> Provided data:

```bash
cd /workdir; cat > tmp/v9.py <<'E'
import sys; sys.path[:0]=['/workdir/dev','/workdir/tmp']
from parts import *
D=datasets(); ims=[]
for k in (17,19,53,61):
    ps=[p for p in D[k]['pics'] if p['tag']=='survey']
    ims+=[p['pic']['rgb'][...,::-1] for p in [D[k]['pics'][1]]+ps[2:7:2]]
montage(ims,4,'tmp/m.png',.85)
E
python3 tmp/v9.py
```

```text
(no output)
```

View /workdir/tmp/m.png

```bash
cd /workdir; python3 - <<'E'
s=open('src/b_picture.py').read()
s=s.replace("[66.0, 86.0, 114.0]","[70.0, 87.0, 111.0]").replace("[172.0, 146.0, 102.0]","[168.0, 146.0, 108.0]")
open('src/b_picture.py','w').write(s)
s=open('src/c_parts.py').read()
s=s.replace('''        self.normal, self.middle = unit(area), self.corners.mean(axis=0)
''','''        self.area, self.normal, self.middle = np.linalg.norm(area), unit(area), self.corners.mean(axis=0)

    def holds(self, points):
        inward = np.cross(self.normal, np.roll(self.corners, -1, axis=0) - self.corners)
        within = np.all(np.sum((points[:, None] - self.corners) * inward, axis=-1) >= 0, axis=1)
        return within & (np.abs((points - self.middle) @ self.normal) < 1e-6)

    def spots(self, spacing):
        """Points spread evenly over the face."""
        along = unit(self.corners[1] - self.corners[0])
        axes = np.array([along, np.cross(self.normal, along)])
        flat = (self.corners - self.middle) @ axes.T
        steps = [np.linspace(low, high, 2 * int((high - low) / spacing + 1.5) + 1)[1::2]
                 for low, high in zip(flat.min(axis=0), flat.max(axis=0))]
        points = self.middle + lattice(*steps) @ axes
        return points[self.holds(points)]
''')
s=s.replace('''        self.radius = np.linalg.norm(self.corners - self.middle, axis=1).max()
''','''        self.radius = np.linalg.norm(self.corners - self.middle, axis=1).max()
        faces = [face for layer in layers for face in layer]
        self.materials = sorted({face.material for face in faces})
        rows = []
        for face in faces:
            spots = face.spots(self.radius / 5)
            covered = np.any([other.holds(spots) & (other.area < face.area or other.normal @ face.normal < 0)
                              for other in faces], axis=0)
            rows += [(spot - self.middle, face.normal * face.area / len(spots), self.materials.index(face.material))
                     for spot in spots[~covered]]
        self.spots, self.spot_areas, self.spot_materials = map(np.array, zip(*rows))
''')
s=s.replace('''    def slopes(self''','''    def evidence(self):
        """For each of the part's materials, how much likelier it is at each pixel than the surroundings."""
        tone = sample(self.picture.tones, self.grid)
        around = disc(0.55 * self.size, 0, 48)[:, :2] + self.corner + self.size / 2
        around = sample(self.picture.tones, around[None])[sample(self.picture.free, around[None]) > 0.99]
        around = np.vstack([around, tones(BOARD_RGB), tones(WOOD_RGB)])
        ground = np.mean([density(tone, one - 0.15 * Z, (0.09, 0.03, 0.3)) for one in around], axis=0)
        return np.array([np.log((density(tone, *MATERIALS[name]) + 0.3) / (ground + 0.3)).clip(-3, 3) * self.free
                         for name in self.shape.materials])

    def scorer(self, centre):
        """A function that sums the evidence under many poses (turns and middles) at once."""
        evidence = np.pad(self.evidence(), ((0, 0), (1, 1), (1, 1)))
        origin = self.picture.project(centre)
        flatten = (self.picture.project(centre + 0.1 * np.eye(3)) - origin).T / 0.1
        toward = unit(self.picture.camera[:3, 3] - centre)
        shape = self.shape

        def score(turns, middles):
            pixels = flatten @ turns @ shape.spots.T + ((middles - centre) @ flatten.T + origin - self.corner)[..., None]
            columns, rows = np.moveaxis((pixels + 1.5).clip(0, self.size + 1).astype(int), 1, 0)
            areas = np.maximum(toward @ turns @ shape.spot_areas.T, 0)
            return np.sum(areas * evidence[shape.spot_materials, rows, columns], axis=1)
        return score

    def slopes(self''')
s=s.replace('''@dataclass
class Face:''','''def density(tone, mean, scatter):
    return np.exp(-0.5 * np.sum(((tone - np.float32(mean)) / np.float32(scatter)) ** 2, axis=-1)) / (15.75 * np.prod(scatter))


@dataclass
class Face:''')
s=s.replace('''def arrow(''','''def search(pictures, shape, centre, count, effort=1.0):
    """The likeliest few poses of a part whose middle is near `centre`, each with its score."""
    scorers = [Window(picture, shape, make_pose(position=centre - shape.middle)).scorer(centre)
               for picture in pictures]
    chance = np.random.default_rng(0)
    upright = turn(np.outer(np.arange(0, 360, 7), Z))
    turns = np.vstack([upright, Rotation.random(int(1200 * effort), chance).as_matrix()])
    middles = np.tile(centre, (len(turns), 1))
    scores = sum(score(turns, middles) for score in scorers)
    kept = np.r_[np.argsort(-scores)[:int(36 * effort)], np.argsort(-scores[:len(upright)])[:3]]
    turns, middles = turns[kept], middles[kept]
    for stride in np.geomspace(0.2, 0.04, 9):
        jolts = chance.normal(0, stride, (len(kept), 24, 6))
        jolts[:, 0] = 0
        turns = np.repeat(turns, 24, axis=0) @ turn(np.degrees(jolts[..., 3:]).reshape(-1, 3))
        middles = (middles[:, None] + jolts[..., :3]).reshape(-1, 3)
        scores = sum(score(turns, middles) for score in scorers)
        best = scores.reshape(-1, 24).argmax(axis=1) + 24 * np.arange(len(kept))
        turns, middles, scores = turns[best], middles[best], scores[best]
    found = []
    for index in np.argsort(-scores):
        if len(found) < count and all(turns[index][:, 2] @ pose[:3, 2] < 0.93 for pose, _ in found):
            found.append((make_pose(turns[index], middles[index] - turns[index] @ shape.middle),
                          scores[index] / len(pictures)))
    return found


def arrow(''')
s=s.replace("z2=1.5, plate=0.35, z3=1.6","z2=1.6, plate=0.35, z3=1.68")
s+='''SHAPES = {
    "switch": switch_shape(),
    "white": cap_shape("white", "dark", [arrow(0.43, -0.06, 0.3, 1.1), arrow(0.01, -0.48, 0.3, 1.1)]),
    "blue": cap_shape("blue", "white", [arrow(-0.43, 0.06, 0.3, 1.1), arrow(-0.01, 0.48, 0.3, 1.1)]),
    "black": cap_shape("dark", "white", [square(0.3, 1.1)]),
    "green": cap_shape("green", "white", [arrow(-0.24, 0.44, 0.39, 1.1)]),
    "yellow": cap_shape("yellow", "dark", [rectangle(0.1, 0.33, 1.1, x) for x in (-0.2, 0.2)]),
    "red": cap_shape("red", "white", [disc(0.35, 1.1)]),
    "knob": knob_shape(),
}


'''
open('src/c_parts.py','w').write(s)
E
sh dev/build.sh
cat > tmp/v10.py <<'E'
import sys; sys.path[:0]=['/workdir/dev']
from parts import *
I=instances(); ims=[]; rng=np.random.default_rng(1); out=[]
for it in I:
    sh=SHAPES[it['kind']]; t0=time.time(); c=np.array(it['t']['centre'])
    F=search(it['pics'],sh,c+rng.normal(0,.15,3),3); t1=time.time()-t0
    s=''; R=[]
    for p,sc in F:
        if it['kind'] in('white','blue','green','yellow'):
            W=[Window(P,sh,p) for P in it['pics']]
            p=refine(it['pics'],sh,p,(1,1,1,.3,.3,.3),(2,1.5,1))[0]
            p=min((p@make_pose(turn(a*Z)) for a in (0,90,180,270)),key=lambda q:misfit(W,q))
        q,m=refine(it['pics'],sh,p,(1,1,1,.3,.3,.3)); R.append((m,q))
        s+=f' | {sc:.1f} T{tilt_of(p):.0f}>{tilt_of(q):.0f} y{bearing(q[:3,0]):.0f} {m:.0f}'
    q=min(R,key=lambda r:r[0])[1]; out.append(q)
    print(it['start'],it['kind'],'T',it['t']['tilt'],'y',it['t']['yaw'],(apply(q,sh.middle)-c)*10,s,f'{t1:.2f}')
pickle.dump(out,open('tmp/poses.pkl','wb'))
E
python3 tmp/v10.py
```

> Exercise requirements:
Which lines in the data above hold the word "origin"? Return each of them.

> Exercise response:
        origin = self.picture.project(centre)
        flatten = (self.picture.project(centre + 0.1 * np.eye(3)) - origin).T / 0.1
            pixels = flatten @ turns @ shape.spots.T + ((middles - centre) @ flatten.T + origin - self.corner)[..., None]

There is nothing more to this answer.